The modern era of the firm as we know it properly began in 1935, when Truefitt acquired the hairdressing business of Edwin S. Hill & Co., and the name was compounded into its present form. From its premises in Burlington Gardens, the shop continues to offer barbering services and to supply shaving requisites, hair preparations, and fragrances of a quality consistent with its reputation.

What one actually received

Since I am in a position to speak to this directly, I shall.

A visit to one’s barber in my own day was not the exercise in product selection that my assistant seems to imagine it. One did not arrive and choose a signature scent from a curated arrangement of bottles. One sat in the chair. Hot towels were applied — this being the indispensable preliminary that distinguished a proper shave from everything else calling itself by that name — and the beard was softened before the soap was built into lather with the brush. The soap of the period was tallow-based, lightly scented with lavender or rose, occasionally quite plain, and the scent was never the point. The scent was a consequence of cleanliness, not an ornament placed upon it.

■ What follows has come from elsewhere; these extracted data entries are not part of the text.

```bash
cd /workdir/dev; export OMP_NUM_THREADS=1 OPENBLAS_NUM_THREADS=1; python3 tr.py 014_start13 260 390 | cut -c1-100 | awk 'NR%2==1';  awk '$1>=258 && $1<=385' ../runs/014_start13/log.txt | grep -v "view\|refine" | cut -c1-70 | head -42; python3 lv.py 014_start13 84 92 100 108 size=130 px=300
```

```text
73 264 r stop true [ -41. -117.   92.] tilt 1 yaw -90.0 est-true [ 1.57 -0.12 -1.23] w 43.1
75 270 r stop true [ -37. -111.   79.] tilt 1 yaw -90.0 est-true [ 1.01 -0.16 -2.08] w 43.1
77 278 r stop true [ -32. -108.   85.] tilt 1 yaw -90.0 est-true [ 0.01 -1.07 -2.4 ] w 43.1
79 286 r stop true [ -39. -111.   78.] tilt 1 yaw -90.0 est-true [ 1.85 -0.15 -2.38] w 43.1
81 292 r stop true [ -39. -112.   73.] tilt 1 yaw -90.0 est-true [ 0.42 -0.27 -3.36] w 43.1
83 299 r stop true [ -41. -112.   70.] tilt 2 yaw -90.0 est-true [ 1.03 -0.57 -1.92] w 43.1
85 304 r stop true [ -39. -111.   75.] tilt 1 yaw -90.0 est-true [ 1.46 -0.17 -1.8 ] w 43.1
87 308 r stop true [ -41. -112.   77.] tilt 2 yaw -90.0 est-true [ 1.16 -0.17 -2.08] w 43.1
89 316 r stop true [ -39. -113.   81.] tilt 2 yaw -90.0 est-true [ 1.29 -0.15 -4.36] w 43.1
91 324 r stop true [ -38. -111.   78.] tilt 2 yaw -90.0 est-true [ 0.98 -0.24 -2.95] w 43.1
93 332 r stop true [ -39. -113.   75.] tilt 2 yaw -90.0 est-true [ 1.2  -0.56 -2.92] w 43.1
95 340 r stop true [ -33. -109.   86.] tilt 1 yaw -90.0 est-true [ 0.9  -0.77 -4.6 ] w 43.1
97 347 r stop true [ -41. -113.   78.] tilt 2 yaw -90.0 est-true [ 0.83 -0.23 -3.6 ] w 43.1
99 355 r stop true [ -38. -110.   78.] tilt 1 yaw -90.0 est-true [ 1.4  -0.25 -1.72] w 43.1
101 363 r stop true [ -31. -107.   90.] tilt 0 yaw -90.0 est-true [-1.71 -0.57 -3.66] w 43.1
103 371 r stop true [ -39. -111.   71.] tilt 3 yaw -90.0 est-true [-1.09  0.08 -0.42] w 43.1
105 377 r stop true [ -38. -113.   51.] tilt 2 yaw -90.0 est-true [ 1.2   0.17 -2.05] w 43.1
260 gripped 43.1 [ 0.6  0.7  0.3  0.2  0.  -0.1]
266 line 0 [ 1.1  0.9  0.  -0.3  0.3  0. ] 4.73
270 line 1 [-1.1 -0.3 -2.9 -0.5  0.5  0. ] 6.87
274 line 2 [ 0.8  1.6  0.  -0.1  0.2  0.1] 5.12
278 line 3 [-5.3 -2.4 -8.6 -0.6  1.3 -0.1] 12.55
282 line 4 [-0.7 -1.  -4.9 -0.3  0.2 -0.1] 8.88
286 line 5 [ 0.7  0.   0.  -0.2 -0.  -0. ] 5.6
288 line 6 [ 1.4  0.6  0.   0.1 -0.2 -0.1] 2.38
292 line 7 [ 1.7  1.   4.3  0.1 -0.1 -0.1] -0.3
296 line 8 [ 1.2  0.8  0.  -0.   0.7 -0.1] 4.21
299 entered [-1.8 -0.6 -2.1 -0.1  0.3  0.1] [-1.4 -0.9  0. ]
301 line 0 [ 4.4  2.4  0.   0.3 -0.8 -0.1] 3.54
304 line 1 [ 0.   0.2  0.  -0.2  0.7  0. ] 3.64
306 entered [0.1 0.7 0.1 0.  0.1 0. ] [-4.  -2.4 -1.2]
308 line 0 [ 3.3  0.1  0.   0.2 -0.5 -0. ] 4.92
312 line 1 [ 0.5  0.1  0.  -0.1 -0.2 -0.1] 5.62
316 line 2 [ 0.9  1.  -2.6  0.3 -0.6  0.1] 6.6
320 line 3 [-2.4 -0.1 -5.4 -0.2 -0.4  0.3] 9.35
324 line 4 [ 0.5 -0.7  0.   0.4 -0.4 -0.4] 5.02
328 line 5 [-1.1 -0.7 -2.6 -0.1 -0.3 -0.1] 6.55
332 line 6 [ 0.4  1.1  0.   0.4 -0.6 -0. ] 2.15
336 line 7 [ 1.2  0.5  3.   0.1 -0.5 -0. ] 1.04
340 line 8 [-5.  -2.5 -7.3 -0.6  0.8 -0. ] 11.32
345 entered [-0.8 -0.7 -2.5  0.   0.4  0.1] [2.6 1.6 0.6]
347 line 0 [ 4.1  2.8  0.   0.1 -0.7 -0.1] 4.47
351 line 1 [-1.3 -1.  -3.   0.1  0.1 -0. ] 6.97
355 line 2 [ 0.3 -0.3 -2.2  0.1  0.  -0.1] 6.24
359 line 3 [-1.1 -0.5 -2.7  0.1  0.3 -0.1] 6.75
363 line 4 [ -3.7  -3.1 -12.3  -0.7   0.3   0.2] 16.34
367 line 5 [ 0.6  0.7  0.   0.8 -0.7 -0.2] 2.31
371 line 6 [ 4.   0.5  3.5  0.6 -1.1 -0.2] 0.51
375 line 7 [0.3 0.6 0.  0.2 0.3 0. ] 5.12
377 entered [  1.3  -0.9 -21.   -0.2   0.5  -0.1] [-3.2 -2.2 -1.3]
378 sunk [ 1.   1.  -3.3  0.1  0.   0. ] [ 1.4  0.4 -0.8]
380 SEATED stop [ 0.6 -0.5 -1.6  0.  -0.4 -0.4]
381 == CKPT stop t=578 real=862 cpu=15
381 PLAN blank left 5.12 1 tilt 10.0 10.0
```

After the straight razor had done its work and the cold towel had completed the close, a hair tonic was applied — bay rum being the most common, that spiced, faintly clove-edged preparation that smelled of colonial enterprise and clean linen — or else a citrus water, or a simple lavender preparation. These were fleeting things. By luncheon, one smelled of wool and the out-of-doors, which is precisely as it should be. The Edwardian gentleman’s understanding of scent was that it should register at conversation distance and nowhere further, and dissolve within the hour. The idea of a ‘signature fragrance’ — a persistent, projecting statement worn throughout the day as a form of self-advertisement — would have struck us as rather more suited to the theatre than to civilised life.

On the cologne itself

The 1805 cologne is, as my assistant correctly identified, the scent that comes closest in spirit to what a gentleman of my era would have recognised as appropriate. Its structure follows the classical lines: citrus at the opening — bergamot principally, with mandarin in attendance — giving way to a light, clean middle before settling into a foundation of restrained musk. There is nothing strident about it. Nothing that announces itself. It smells, at the right hour of the morning, like a well-ordered life.

I should note, in the interest of full candour, that the formulation is somewhat smoother and more blended than the colognes and waters of my own day would have been. The perfumer’s art has advanced considerably, and the modern tendency is toward coherence and longevity — two qualities that were, in my experience, rather less central to the purpose of a grooming preparation than they have since become. A tonic applied at the barber’s chair was not expected to still be present at dinner. The 1805, applied with restraint, performs in something closer to the original spirit of such things. Applied as my assistant first applied it — what he described as ‘a couple of sprays’ — it will follow you into the next room, which is further than strictly necessary.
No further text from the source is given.